Можно привести как пример творческой удачи, обусловленной точным соблюдением принципа однородности литературного материала, двухсерийный телевизионный "Бумбараш" Н. Рашеева и А. Народицкого. Сценарист Е. Митько находчиво и остроумно сплавил в единое целое незаконченную раннюю повесть А, Гайдара "Бумбараш" с мотивами рассказов и повестей писателя, написанных в то же время, единых по авторскому мироощущению. В этом, естественно, была лишь предпосылка удачи - для того, чтобы фильм состоялся, нужна была еще' и творческая смелость авторов, умение понимать и чувствовать гайдаровскую героику и юмор, революционный пафос и трагизм, небоязнь говорить на равных с писателем. Кинематографисты подошли к литературному материалу не как иллюстраторы-экранизаторы, а как авторы. Это и привело их к успеху.

Но единственный ли это путь? Может быть, и литературно неоднородный материал способен сложиться в цельный, единый по мысли авторский замысел? Это доказал Михаил Швейцер своей "Каруселью", сделанной для телевидения: он намеренно соединил Чехова и Чехонте. "Карусель" - фильм односерийный, но режиссер построил его по циклическому, серийному принципу: на экране - цепь свободно скомпонованных, сюжетно не связанных рассказов, сцен, зарисовок, .шуток, объединенных по принципу калейдоскопа вихрем вращающейся карусели. Этот пестрый, перепутанный и перемешанный материал при всей своей кажущейся случайности организован предельно целенаправленно: современный художник прослеживал в нем, как в шутливых юморесках Антона Чехонте вызревал горький и гневный смех позднего Чехова.

"Карусель" Швейцера подсказывает для многосерийных экранизаций новые пути, отличные от уже накатанной колеи "отменно длинных, длинных" романных кинотелеверсий. Ведь можно переносить на экран не только роман, а "Избранное" писателя.

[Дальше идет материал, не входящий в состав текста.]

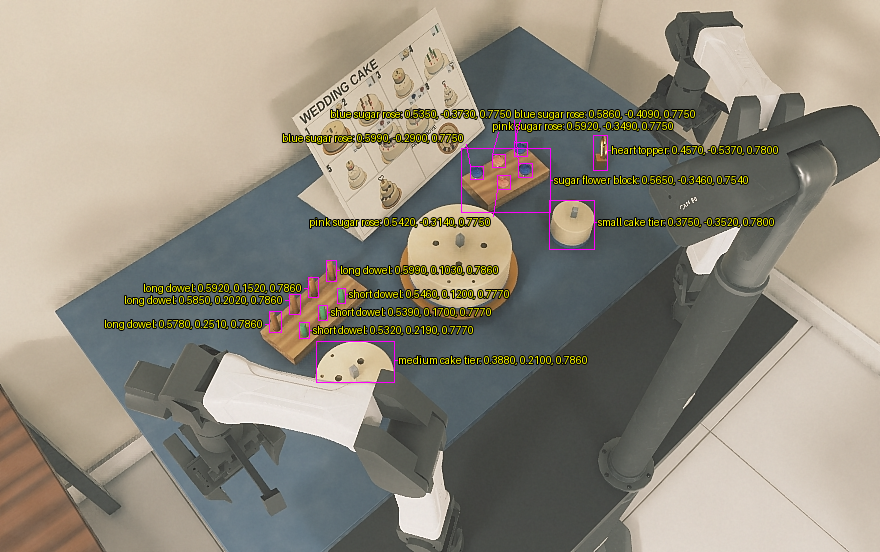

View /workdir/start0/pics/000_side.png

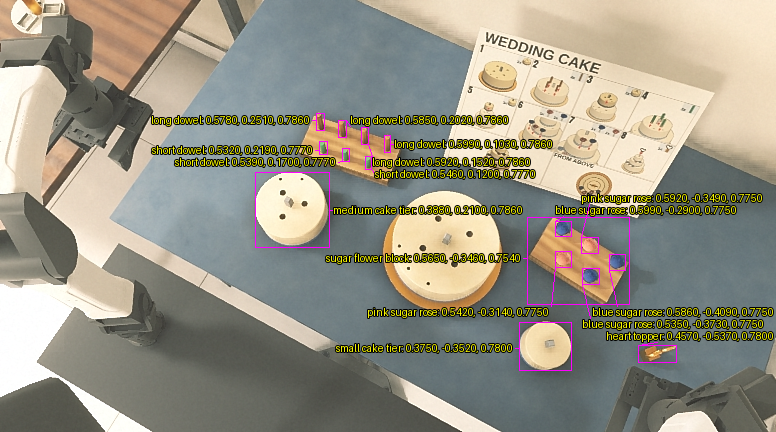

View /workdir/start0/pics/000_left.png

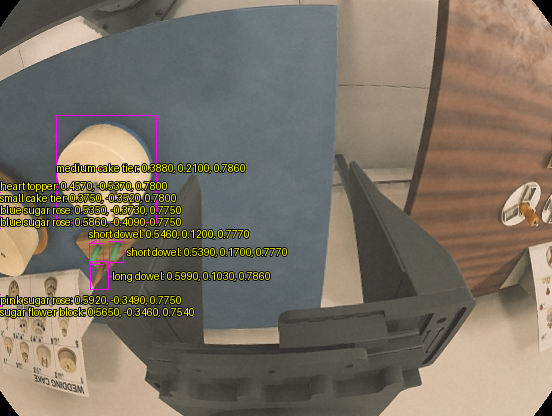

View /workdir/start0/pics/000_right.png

Торная дорога к богатствам русской и мировой литературы телевидением уже проложена-дело теперь за тем, чтобы в стороне от нее не остались лучшие произведения, "золотой фонд" и романной литературы, и новеллистики, и драмы, и поэзии.'Ведь хотим мы того или нет, но телевидение все больше-перенимает у литературы функцию формирования духовного мира человека, которую та несла .на протяжении веков. А потому телеэкрану все больше нужны не только занимательные и развлекательные истории, но произведения, учащие глубоко глядеть на мир, мыслить, соотносить свою личность с эпохой, историей. Ему нужны все богатства, накопленные литературной классикой..

«Советский экран» № 11, 1975 год


 
[Советский Экран] [Как они умерли] [Актерские байки] [Автограф] [Актерские трагедии] [Актеры и криминал] [Творческие портреты] [Фильмы] [Юмор] [Лауреаты премии "Ника"] [Листая старые страницы]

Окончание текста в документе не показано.